Porém, ainda não ficou imediatamente claro se o acordo proposto vai obter apoio suficiente para ser adoptado. O Secretário-Geral da Organização dos Países Exportadores de Petróleo (OPEP), Haitham Al Ghais, afirmou numa carta datada de 6 de Dezembro dirigida aos membros e aliados da OPEP presentes na COP28 que o mundo deveria visar as emissões e não os combustíveis fósseis, apelando à sua oposição a qualquer acordo que vise o petróleo.

Os países da OPEP controlam, em conjunto, cerca de 80% das reservas mundiais comprovadas de petróleo e cerca de um terço da produção mundial de petróleo, e os seus governos dependem fortemente das receitas.
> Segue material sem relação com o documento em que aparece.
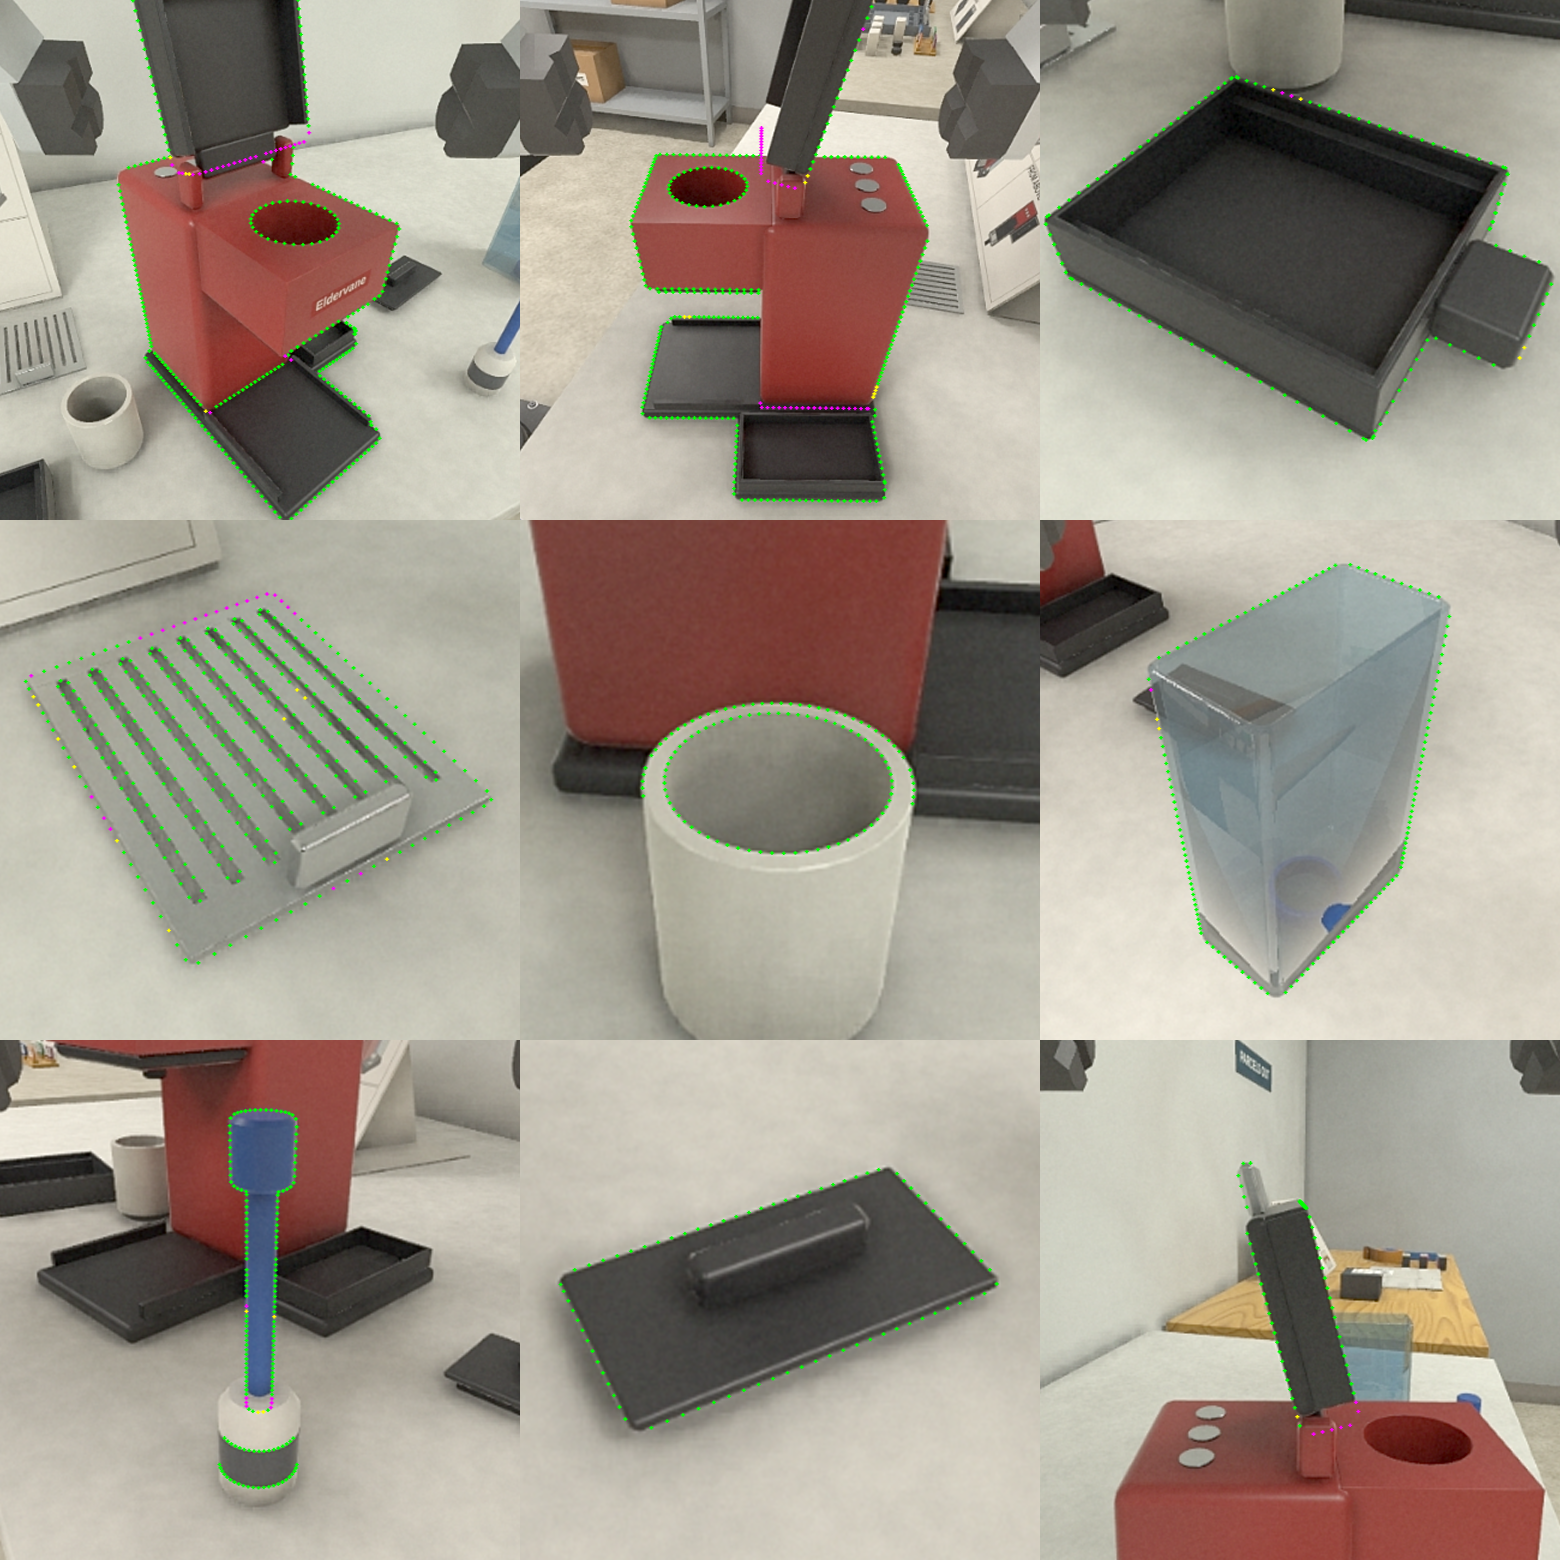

Os produtores de petróleo têm argumentado que os combustíveis fósseis podem ser limpos do seu impacte climático através da utilização de tecnologia capaz de capturar e armazenar as emissões de dióxido de carbono. No entanto, a captura de carbono é dispendiosa e ainda não foi comprovada à escala.

Negociadores e observadores nas conversações da COP28 disseram à Reuters que, embora a Arábia Saudita tenha sido o mais forte opositor da linguagem anticombustíveis fósseis no texto, outros membros da OPEP e da OPEP+, incluindo o Irão, o Iraque e a Rússia, também resistiram. Os representantes da delegação da Arábia Saudita ainda não responderam aos pedidos de comentário.

Nações insulares falam em "lacunas"

A Aliança dos Pequenos Estados Insulares, que tem vindo a exercer pressão para que seja adoptada uma linguagem forte para abandonar os combustíveis fósseis, afirmou, em comunicado, que o acordo proposto apresenta lacunas que "constituem uma grande preocupação para nós".

Os representantes de outros países afirmaram que a proposta é suficientemente boa para ser adoptada. "O pacote não é perfeito, nenhum texto da ONU o é", afirmou o Ministro do Ambiente do Canadá, Steven Guilbeault.

"Mas, como alguém que está neste espaço há mais de 20 anos, vejo uma visão em torno da qual nos podemos unir para manter o 1,5C dentro do alcance e proteger as pessoas e os ecossistemas", acrescentou Guilbeault.